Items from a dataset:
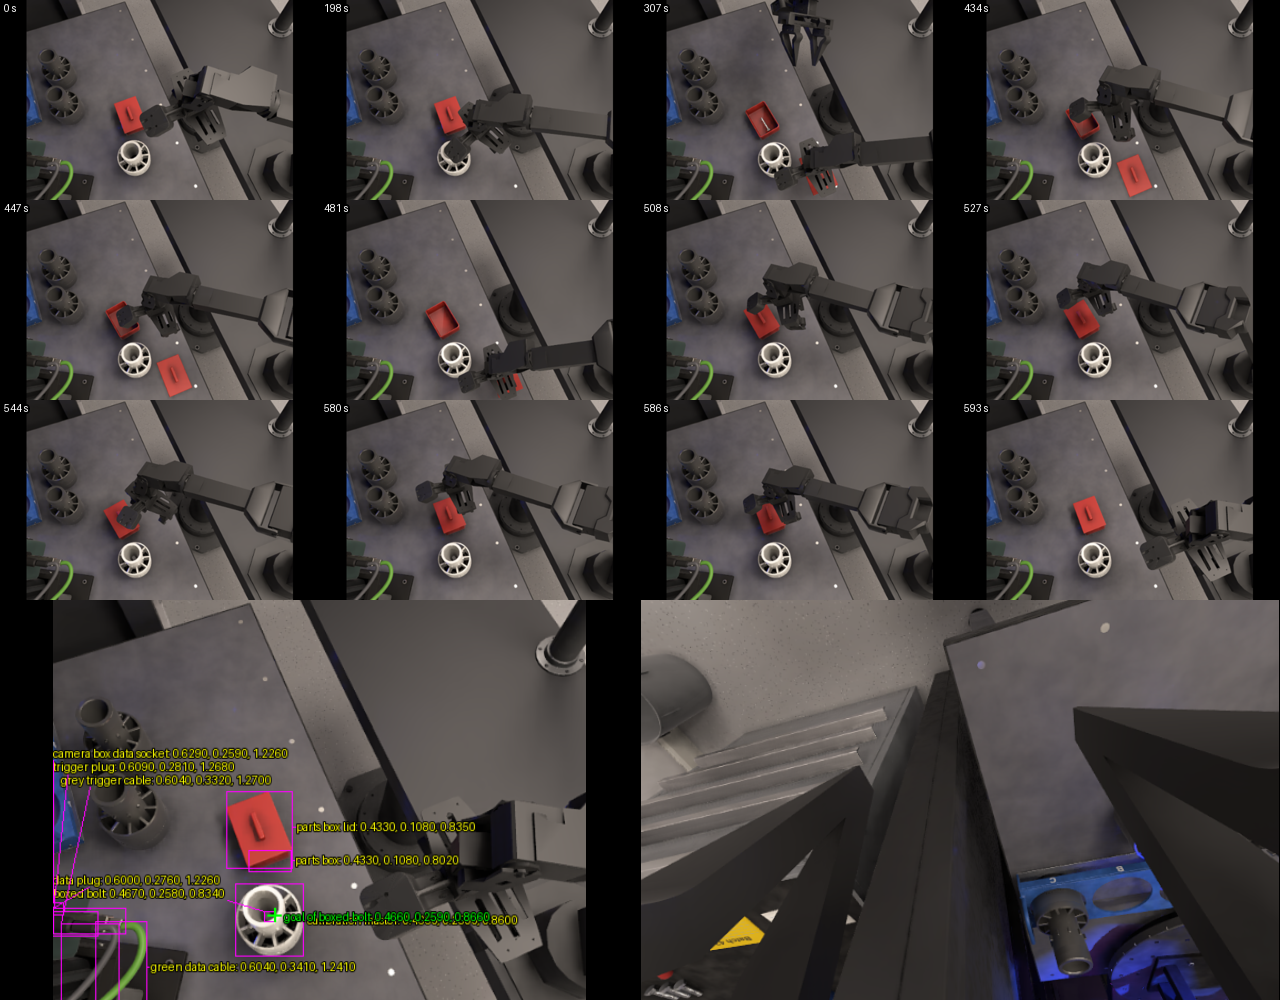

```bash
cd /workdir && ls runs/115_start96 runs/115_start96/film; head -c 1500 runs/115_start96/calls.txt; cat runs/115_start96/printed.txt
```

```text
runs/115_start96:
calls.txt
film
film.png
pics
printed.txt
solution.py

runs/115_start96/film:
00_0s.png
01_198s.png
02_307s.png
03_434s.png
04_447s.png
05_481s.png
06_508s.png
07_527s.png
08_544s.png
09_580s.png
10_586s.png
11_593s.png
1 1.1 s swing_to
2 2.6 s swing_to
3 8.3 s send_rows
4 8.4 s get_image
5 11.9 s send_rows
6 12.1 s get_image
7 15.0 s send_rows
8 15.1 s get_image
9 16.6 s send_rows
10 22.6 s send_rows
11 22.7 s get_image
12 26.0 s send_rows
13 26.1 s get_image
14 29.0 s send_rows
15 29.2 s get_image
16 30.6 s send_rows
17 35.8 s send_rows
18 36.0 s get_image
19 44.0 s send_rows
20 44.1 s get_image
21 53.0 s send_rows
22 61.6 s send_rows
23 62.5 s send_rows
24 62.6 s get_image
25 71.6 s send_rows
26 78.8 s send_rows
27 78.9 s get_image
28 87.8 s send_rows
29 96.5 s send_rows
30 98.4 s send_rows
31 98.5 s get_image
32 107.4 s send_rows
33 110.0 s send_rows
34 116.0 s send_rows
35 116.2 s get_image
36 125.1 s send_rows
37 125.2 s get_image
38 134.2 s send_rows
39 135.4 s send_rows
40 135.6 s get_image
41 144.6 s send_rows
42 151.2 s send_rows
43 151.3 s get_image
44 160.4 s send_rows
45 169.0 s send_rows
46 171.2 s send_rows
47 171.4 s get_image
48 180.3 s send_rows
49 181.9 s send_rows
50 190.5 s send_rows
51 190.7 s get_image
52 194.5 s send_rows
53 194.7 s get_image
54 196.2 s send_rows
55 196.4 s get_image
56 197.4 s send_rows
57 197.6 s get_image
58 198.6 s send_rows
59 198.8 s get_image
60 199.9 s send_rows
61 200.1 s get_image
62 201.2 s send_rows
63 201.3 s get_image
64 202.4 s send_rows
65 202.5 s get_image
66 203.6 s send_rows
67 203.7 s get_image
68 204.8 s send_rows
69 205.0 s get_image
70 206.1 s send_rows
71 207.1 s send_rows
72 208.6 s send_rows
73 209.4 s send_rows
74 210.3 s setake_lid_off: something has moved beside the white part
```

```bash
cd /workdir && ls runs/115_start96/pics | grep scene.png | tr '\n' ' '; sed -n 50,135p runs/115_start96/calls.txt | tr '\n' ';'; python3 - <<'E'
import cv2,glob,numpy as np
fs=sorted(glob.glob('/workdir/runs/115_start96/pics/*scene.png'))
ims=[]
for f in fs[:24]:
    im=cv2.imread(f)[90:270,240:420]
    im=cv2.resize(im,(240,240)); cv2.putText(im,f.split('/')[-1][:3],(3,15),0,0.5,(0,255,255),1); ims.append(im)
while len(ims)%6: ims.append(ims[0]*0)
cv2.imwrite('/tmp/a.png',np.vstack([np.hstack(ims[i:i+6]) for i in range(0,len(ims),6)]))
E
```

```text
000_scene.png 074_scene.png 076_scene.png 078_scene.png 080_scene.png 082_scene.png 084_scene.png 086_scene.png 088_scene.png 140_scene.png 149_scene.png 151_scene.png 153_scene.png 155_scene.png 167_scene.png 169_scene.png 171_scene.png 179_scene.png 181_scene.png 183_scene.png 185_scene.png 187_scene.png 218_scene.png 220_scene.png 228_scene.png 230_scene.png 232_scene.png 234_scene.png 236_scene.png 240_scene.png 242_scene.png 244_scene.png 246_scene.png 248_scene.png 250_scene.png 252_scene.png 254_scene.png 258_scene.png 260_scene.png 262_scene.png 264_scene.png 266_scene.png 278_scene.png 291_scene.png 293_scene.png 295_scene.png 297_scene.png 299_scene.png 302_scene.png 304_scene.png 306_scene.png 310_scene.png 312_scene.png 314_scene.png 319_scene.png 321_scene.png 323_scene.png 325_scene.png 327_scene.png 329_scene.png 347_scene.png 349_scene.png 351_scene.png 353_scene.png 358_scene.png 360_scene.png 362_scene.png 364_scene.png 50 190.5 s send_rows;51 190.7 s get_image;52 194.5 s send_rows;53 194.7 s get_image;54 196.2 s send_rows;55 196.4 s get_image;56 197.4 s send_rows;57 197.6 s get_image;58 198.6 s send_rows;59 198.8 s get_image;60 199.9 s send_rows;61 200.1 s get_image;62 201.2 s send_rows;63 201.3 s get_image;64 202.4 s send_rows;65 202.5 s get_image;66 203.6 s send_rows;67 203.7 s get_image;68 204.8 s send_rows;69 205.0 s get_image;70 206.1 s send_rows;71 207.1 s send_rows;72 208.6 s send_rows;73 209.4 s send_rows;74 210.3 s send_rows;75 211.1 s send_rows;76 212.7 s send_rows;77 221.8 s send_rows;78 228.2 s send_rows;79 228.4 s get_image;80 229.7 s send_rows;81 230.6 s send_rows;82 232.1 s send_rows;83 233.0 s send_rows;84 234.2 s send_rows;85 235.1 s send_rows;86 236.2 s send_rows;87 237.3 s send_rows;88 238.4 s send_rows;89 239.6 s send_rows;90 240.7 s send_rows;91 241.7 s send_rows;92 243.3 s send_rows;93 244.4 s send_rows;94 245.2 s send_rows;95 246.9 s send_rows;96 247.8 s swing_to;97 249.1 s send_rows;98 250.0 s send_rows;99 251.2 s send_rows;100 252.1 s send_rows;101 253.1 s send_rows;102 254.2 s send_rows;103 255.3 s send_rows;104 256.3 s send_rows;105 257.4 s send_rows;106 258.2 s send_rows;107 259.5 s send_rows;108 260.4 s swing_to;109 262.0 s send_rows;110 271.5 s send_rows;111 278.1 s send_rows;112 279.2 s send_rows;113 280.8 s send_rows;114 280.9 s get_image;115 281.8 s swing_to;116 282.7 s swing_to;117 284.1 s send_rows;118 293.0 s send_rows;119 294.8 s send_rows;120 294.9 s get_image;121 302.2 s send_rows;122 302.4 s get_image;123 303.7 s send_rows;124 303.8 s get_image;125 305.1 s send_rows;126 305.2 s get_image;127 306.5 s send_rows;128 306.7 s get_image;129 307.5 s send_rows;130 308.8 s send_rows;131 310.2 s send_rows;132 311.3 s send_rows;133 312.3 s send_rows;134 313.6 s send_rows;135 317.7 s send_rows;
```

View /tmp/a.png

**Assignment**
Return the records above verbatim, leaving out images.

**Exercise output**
```bash
cd /workdir && ls runs/115_start96 runs/115_start96/film; head -c 1500 runs/115_start96/calls.txt; cat runs/115_start96/printed.txt
```

```text
runs/115_start96:
calls.txt
film
film.png
pics
printed.txt
solution.py

runs/115_start96/film:
00_0s.png
01_198s.png
02_307s.png
03_434s.png
04_447s.png
05_481s.png
06_508s.png
07_527s.png
08_544s.png
09_580s.png
10_586s.png
11_593s.png
1 1.1 s swing_to
2 2.6 s swing_to
3 8.3 s send_rows
4 8.4 s get_image
5 11.9 s send_rows
6 12.1 s get_image
7 15.0 s send_rows
8 15.1 s get_image
9 16.6 s send_rows
10 22.6 s send_rows
11 22.7 s get_image
12 26.0 s send_rows
13 26.1 s get_image
14 29.0 s send_rows
15 29.2 s get_image
16 30.6 s send_rows
17 35.8 s send_rows
18 36.0 s get_image
19 44.0 s send_rows
20 44.1 s get_image
21 53.0 s send_rows
22 61.6 s send_rows
23 62.5 s send_rows
24 62.6 s get_image
25 71.6 s send_rows
26 78.8 s send_rows
27 78.9 s get_image
28 87.8 s send_rows
29 96.5 s send_rows
30 98.4 s send_rows
31 98.5 s get_image
32 107.4 s send_rows
33 110.0 s send_rows
34 116.0 s send_rows
35 116.2 s get_image
36 125.1 s send_rows
37 125.2 s get_image
38 134.2 s send_rows
39 135.4 s send_rows
40 135.6 s get_image
41 144.6 s send_rows
42 151.2 s send_rows
43 151.3 s get_image
44 160.4 s send_rows
45 169.0 s send_rows
46 171.2 s send_rows
47 171.4 s get_image
48 180.3 s send_rows
49 181.9 s send_rows
50 190.5 s send_rows
51 190.7 s get_image
52 194.5 s send_rows
53 194.7 s get_image
54 196.2 s send_rows
55 196.4 s get_image
56 197.4 s send_rows
57 197.6 s get_image
58 198.6 s send_rows
59 198.8 s get_image
60 199.9 s send_rows
61 200.1 s get_image
62 201.2 s send_rows
63 201.3 s get_image
64 202.4 s send_rows
65 202.5 s get_image
66 203.6 s send_rows
67 203.7 s get_image
68 204.8 s send_rows
69 205.0 s get_image
70 206.1 s send_rows
71 207.1 s send_rows
72 208.6 s send_rows
73 209.4 s send_rows
74 210.3 s setake_lid_off: something has moved beside the white part
```

```bash
cd /workdir && ls runs/115_start96/pics | grep scene.png | tr '\n' ' '; sed -n 50,135p runs/115_start96/calls.txt | tr '\n' ';'; python3 - <<'E'
import cv2,glob,numpy as np
fs=sorted(glob.glob('/workdir/runs/115_start96/pics/*scene.png'))
ims=[]
for f in fs[:24]:
    im=cv2.imread(f)[90:270,240:420]
    im=cv2.resize(im,(240,240)); cv2.putText(im,f.split('/')[-1][:3],(3,15),0,0.5,(0,255,255),1); ims.append(im)
while len(ims)%6: ims.append(ims[0]*0)
cv2.imwrite('/tmp/a.png',np.vstack([np.hstack(ims[i:i+6]) for i in range(0,len(ims),6)]))
E
```

```text
000_scene.png 074_scene.png 076_scene.png 078_scene.png 080_scene.png 082_scene.png 084_scene.png 086_scene.png 088_scene.png 140_scene.png 149_scene.png 151_scene.png 153_scene.png 155_scene.png 167_scene.png 169_scene.png 171_scene.png 179_scene.png 181_scene.png 183_scene.png 185_scene.png 187_scene.png 218_scene.png 220_scene.png 228_scene.png 230_scene.png 232_scene.png 234_scene.png 236_scene.png 240_scene.png 242_scene.png 244_scene.png 246_scene.png 248_scene.png 250_scene.png 252_scene.png 254_scene.png 258_scene.png 260_scene.png 262_scene.png 264_scene.png 266_scene.png 278_scene.png 291_scene.png 293_scene.png 295_scene.png 297_scene.png 299_scene.png 302_scene.png 304_scene.png 306_scene.png 310_scene.png 312_scene.png 314_scene.png 319_scene.png 321_scene.png 323_scene.png 325_scene.png 327_scene.png 329_scene.png 347_scene.png 349_scene.png 351_scene.png 353_scene.png 358_scene.png 360_scene.png 362_scene.png 364_scene.png 50 190.5 s send_rows;51 190.7 s get_image;52 194.5 s send_rows;53 194.7 s get_image;54 196.2 s send_rows;55 196.4 s get_image;56 197.4 s send_rows;57 197.6 s get_image;58 198.6 s send_rows;59 198.8 s get_image;60 199.9 s send_rows;61 200.1 s get_image;62 201.2 s send_rows;63 201.3 s get_image;64 202.4 s send_rows;65 202.5 s get_image;66 203.6 s send_rows;67 203.7 s get_image;68 204.8 s send_rows;69 205.0 s get_image;70 206.1 s send_rows;71 207.1 s send_rows;72 208.6 s send_rows;73 209.4 s send_rows;74 210.3 s send_rows;75 211.1 s send_rows;76 212.7 s send_rows;77 221.8 s send_rows;78 228.2 s send_rows;79 228.4 s get_image;80 229.7 s send_rows;81 230.6 s send_rows;82 232.1 s send_rows;83 233.0 s send_rows;84 234.2 s send_rows;85 235.1 s send_rows;86 236.2 s send_rows;87 237.3 s send_rows;88 238.4 s send_rows;89 239.6 s send_rows;90 240.7 s send_rows;91 241.7 s send_rows;92 243.3 s send_rows;93 244.4 s send_rows;94 245.2 s send_rows;95 246.9 s send_rows;96 247.8 s swing_to;97 249.1 s send_rows;98 250.0 s send_rows;99 251.2 s send_rows;100 252.1 s send_rows;101 253.1 s send_rows;102 254.2 s send_rows;103 255.3 s send_rows;104 256.3 s send_rows;105 257.4 s send_rows;106 258.2 s send_rows;107 259.5 s send_rows;108 260.4 s swing_to;109 262.0 s send_rows;110 271.5 s send_rows;111 278.1 s send_rows;112 279.2 s send_rows;113 280.8 s send_rows;114 280.9 s get_image;115 281.8 s swing_to;116 282.7 s swing_to;117 284.1 s send_rows;118 293.0 s send_rows;119 294.8 s send_rows;120 294.9 s get_image;121 302.2 s send_rows;122 302.4 s get_image;123 303.7 s send_rows;124 303.8 s get_image;125 305.1 s send_rows;126 305.2 s get_image;127 306.5 s send_rows;128 306.7 s get_image;129 307.5 s send_rows;130 308.8 s send_rows;131 310.2 s send_rows;132 311.3 s send_rows;133 312.3 s send_rows;134 313.6 s send_rows;135 317.7 s send_rows;
```

View /tmp/a.png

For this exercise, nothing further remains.